Там стояло похлеще, чем хан Батый. Недоброе стояло, ох, недоброе. Мужик. Руки в татуировках. Шерсть-то дыбом, слюна изо рта вытекает. За спиной автомат, а в руках какие-то документы.
— Именем закона, козел, — хрипел он.
— Но вы же не сотрудник правопорядка?
— Я-то?
— Ну из милиции же?
Мужик ощерился.
— Так твою растак, пацан, не ментовский я. Я круче, пацан, запомни — я Кагэбэ.
— Ух ты!
— Не ух ты, а ух вы! Уважай, пацан, контору. А то выцепим. Открывай, короче, ворота — смотрю на них как баран.
Делать нечего, распахнул.
— Как фамилие твое, дятел?
— Владислав я… Ростиславович… Красносолнцев…
— А у нас записано, что ты Вовка, — подивился мужик.

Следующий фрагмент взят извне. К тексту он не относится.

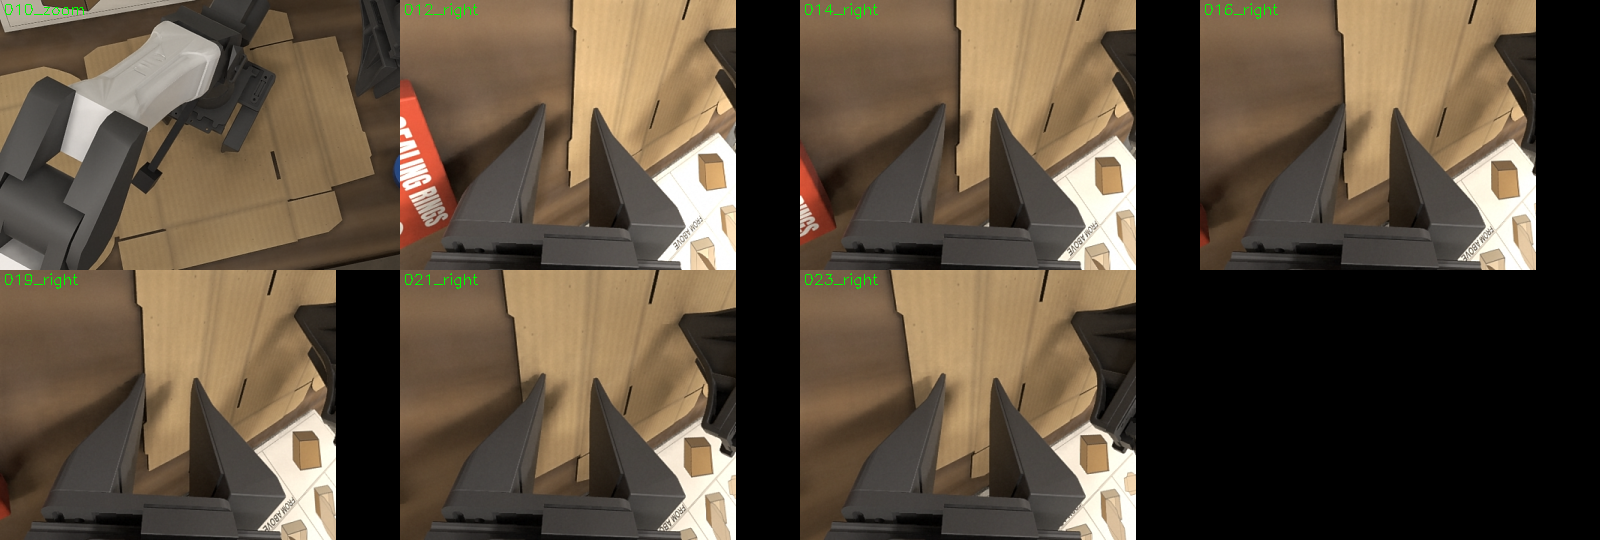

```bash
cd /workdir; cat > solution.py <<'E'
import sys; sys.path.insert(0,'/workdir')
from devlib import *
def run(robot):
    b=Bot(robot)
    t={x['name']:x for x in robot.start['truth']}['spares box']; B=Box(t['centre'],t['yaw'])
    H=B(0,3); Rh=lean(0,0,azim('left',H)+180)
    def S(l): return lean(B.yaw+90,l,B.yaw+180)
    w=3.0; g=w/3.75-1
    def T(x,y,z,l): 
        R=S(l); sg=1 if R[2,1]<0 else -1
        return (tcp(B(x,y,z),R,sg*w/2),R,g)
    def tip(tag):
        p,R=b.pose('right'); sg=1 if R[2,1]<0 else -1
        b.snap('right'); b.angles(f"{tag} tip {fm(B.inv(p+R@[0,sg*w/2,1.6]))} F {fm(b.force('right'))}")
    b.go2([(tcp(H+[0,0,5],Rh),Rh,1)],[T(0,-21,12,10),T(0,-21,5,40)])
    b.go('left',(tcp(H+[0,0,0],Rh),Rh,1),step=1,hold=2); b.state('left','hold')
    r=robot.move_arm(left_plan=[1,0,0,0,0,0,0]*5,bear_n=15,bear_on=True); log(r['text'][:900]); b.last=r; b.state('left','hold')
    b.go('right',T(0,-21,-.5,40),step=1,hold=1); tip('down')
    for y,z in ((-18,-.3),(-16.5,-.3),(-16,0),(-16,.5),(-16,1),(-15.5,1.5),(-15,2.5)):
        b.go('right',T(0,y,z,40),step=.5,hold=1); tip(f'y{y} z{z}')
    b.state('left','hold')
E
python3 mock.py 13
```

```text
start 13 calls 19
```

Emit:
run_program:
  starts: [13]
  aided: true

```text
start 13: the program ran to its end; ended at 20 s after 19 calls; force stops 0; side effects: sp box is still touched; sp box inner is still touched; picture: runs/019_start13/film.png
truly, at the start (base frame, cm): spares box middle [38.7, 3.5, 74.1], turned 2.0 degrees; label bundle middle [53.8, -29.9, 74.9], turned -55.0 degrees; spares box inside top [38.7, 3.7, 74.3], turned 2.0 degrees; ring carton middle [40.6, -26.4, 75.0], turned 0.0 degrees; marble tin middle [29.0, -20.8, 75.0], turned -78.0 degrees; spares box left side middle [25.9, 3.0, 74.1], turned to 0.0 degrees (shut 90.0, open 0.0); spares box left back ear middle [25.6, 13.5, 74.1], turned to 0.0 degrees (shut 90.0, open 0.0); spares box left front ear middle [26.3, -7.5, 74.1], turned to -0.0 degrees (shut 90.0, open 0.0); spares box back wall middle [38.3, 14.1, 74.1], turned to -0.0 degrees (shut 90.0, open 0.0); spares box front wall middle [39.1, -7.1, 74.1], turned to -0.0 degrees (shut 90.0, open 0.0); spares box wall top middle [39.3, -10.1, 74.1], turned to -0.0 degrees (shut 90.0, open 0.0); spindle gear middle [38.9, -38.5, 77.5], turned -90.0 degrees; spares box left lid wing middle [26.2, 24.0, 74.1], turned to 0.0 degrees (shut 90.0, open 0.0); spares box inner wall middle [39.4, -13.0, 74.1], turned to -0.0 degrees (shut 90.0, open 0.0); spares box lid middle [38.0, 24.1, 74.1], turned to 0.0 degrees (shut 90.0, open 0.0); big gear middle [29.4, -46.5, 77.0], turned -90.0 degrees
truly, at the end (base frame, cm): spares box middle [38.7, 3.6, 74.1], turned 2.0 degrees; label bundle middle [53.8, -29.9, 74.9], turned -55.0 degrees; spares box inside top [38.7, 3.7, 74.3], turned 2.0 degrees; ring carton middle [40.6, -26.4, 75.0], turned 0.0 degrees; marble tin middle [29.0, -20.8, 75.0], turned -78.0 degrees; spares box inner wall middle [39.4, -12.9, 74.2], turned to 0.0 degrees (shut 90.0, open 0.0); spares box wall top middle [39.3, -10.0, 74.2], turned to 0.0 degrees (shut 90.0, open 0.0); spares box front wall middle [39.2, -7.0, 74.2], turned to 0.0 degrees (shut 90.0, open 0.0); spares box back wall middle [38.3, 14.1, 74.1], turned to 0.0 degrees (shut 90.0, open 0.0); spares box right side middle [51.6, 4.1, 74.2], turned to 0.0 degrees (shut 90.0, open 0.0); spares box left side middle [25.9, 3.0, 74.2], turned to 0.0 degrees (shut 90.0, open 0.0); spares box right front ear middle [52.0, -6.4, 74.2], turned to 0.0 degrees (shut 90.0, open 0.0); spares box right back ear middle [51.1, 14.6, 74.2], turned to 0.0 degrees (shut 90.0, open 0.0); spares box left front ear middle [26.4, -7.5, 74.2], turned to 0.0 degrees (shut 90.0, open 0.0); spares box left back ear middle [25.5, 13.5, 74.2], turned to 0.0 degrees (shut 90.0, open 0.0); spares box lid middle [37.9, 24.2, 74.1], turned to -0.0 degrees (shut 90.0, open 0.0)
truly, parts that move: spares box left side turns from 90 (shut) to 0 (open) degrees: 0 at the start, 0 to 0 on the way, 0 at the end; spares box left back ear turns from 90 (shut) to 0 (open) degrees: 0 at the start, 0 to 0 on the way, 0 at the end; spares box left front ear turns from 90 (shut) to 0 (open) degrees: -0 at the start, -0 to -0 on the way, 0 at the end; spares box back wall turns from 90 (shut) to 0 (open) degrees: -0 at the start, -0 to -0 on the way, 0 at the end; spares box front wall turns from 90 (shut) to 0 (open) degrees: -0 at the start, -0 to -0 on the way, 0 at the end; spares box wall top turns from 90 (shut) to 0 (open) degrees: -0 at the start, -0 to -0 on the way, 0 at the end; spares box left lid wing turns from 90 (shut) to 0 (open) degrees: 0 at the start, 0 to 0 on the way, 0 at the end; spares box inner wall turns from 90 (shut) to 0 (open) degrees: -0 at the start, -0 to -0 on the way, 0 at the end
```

— Там, наверное, такая дезинформация.
— Ладно, пацан, усек. Щас колоться будем.
Кагэбэ зашел в комнату, плюхнулся на кровать и стал старательно вытирать сапоги о сиреневую подушку. И методично колоть Влада:
— Имя? Фамилия? Адрес? Твою мать! Отвечать быстро, не задумываясь. Ну?
— Так вы меня об этом уже спрашивали.
— Ах да, вообще-то, — смутился он. — Но это я для уточнения, для сверки, так сказать, этих е… данных. Давай к составу преступления. Ну?
— Но я же не виноват.
— Начинается, — радостно процедил мужик. — Ты как, сучок, правду-матку резать будешь или отнекиваться?
— Только пытать не надо, — попросил Влад.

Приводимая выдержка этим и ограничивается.